During this period, Bachman wrote a jazz/rock classic, “Undun.” It showed his musical versatility and how he defied musical categorization.

Bachman left The Guess Who around 1970 and drifted for a few years before finding another musical home with Bachman Turner Overdrive, aka BTO.
His idea for an early hit came from a close call while driving. It was called “Roll On Down the Highway.” Then came “Let It Ride,” “Hey You,” and the stuttering, “You Ain’t Seen Nothing Yet.”
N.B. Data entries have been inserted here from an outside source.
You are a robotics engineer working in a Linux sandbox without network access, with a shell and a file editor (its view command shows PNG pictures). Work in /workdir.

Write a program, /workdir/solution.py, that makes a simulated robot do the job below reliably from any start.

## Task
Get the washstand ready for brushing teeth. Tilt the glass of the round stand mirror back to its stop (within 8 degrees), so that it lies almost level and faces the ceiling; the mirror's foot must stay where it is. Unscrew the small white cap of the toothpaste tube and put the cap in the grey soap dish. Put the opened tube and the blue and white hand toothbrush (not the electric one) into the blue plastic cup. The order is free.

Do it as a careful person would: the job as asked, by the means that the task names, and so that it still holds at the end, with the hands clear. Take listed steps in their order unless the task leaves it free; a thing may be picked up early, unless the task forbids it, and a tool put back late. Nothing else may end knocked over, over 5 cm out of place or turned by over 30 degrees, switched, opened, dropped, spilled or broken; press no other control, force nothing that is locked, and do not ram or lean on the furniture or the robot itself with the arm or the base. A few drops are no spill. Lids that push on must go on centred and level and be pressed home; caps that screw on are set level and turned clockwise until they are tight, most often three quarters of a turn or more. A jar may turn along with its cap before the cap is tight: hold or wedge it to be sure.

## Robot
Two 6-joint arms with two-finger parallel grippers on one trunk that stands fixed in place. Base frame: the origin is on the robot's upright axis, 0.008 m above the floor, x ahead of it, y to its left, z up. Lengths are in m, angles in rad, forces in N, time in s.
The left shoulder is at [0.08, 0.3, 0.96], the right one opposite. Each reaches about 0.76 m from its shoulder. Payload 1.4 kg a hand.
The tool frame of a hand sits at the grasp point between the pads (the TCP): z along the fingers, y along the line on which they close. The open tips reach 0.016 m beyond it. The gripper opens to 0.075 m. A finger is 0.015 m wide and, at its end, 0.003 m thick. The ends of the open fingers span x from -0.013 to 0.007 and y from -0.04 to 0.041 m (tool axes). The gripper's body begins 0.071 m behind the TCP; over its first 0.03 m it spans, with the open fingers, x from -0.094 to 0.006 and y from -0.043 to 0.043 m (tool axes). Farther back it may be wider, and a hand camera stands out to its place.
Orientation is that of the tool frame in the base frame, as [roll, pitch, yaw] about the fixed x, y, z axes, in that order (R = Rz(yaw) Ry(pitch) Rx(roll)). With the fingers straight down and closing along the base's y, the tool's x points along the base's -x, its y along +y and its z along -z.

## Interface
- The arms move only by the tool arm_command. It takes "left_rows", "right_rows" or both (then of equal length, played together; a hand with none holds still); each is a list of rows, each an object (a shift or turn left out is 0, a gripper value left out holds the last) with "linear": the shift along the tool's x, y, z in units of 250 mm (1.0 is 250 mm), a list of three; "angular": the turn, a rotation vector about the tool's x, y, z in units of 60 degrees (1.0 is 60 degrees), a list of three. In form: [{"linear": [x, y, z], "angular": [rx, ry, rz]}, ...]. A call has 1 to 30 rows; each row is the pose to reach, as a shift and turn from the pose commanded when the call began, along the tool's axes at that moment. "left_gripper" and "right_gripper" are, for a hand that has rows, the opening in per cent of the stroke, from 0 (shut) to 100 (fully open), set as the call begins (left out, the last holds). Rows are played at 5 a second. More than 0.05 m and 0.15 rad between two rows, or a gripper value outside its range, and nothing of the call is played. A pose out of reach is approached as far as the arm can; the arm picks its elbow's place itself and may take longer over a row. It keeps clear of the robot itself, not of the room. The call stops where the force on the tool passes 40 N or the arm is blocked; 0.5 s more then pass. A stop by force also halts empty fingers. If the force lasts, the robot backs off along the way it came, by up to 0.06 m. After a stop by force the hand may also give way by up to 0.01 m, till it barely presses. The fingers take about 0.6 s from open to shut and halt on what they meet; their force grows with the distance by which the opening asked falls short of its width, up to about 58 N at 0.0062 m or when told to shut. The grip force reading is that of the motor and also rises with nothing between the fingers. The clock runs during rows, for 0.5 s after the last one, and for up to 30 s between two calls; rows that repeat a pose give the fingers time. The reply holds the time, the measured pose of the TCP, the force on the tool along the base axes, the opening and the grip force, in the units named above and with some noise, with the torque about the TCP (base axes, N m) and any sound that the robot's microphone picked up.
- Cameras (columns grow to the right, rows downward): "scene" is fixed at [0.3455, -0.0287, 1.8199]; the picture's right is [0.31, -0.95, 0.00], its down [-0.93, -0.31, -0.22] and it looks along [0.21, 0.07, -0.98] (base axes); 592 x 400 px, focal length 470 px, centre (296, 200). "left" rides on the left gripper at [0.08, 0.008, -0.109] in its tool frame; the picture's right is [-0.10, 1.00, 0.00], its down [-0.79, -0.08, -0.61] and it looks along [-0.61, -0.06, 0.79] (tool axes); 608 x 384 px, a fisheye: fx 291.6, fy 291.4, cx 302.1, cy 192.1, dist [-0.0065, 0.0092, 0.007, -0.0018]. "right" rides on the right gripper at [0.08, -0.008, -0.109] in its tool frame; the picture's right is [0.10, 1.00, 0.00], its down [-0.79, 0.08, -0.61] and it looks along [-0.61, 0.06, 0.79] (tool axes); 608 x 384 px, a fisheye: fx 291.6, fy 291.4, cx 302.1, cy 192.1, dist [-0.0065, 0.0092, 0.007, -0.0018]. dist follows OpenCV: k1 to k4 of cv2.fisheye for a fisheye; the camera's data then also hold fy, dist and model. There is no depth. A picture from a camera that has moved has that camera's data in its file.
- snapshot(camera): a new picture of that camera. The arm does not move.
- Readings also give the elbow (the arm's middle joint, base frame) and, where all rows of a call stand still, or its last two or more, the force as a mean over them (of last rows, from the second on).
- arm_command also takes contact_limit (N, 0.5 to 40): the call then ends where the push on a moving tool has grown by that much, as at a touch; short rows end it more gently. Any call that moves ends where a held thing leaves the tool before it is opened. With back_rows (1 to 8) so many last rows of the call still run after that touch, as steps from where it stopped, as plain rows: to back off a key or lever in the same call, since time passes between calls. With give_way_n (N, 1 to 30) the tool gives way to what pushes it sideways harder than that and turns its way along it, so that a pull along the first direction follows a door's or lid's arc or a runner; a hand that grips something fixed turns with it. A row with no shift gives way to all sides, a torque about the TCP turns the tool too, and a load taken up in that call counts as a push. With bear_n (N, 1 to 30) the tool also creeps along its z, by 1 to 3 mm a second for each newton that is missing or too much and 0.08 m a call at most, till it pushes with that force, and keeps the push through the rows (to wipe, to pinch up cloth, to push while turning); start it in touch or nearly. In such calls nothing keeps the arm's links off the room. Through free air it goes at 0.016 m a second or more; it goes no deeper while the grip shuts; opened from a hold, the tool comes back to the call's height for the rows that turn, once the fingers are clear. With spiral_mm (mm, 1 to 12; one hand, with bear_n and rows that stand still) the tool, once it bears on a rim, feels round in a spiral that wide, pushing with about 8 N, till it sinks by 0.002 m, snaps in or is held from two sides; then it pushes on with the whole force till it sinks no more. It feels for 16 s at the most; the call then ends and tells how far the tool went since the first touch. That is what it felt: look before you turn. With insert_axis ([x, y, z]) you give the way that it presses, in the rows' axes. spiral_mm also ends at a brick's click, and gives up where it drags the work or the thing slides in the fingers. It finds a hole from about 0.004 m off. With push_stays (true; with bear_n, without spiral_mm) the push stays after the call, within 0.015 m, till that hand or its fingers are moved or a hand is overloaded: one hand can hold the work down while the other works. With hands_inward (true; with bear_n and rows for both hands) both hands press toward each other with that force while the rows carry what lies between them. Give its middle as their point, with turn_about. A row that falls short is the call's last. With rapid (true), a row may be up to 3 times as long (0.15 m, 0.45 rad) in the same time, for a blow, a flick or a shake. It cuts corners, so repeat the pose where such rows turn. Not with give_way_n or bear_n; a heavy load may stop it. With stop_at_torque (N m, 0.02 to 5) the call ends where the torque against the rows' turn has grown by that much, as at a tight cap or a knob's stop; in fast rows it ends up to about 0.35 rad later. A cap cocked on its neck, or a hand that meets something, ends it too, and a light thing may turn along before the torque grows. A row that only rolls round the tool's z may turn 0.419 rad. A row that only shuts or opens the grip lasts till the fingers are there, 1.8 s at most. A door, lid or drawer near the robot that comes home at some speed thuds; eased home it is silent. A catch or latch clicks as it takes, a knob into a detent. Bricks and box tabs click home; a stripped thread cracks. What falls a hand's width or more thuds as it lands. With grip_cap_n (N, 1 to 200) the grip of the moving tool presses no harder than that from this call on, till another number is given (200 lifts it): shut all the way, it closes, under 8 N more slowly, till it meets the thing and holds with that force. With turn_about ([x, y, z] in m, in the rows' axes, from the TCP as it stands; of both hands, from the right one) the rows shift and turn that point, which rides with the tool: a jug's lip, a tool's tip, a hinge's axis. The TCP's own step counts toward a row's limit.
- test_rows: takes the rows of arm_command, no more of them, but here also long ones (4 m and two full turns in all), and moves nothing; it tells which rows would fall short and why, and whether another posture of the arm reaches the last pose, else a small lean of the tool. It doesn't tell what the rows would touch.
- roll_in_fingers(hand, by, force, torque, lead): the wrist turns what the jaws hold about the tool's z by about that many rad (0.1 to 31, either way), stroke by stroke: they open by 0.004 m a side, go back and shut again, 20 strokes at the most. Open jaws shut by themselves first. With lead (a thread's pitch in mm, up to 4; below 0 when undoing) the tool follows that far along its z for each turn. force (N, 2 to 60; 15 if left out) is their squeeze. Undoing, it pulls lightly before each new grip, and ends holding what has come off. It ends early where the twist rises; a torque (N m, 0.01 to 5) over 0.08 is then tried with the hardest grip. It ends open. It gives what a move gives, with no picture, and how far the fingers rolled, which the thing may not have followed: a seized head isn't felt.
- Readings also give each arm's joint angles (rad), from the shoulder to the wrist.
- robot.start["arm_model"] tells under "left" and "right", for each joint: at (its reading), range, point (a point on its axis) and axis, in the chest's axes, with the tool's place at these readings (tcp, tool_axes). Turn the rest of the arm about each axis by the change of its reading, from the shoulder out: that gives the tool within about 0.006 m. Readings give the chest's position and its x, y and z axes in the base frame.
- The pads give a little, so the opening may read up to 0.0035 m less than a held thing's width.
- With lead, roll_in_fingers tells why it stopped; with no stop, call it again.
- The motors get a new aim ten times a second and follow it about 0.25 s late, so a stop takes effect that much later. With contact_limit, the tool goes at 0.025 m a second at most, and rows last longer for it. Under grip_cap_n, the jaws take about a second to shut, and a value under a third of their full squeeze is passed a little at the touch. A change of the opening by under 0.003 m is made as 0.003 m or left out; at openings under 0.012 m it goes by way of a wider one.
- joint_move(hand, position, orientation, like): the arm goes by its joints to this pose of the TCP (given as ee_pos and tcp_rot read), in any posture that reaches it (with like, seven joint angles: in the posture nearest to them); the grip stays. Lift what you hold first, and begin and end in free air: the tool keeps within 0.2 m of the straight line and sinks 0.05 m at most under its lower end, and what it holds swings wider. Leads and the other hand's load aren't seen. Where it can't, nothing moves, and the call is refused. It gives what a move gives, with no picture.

BTO was simple, straight ahead, foot stomping power rock. But Bachman can never resist switching styles. He did that with a jazzy BTO number “Lookin’ Out For Number One.”
“Randy Bachman is an amazing talent,” said Jeff Wilson, who attended the concert with his wife, Julie. They are from Hamburg, N.Y., not too far from the Canadian border.
“Canadian rock and roll has always been great but not everybody hears it,” Jeff Wilson said. “Where I’m from, we heard Canadian music all the time. I loved the Guess Who and BTO.”
Julie Wilson shares that appreciation.
“We had to come and see Randy Bachman,” she said. “It was a last minute thing, but here we are.”
The Wilsons agreed that “Taking Care of Business,” is an all-time classic.
 Near the end of the nearly two-hour concert, Bachman was ready to deliver BTO’s biggest hit.
He explained that he had been kicking the song around for years, until he finally came up with the chorus, “Taking Care of Business.”
“I was driving in Canada and I heard a disc jockey say, ‘we’re taking care of business.’ The light went off in my head and I wrote it down immediately.”
Bachman rose from the stool and his band started the familiar pounding beat to the song’s intro. Virtually everyone at The Sharon was standing, singing and clapping to the number.

It felt like 1974 all over again, but you can’t define Randy Bachman’s music by a calendar.

The song, like the singer, is timeless.

Tony Violanti covers arts and music for Villages-News.com. He was inducted into the Buffalo NY Music Hall of Fame as a music journalist.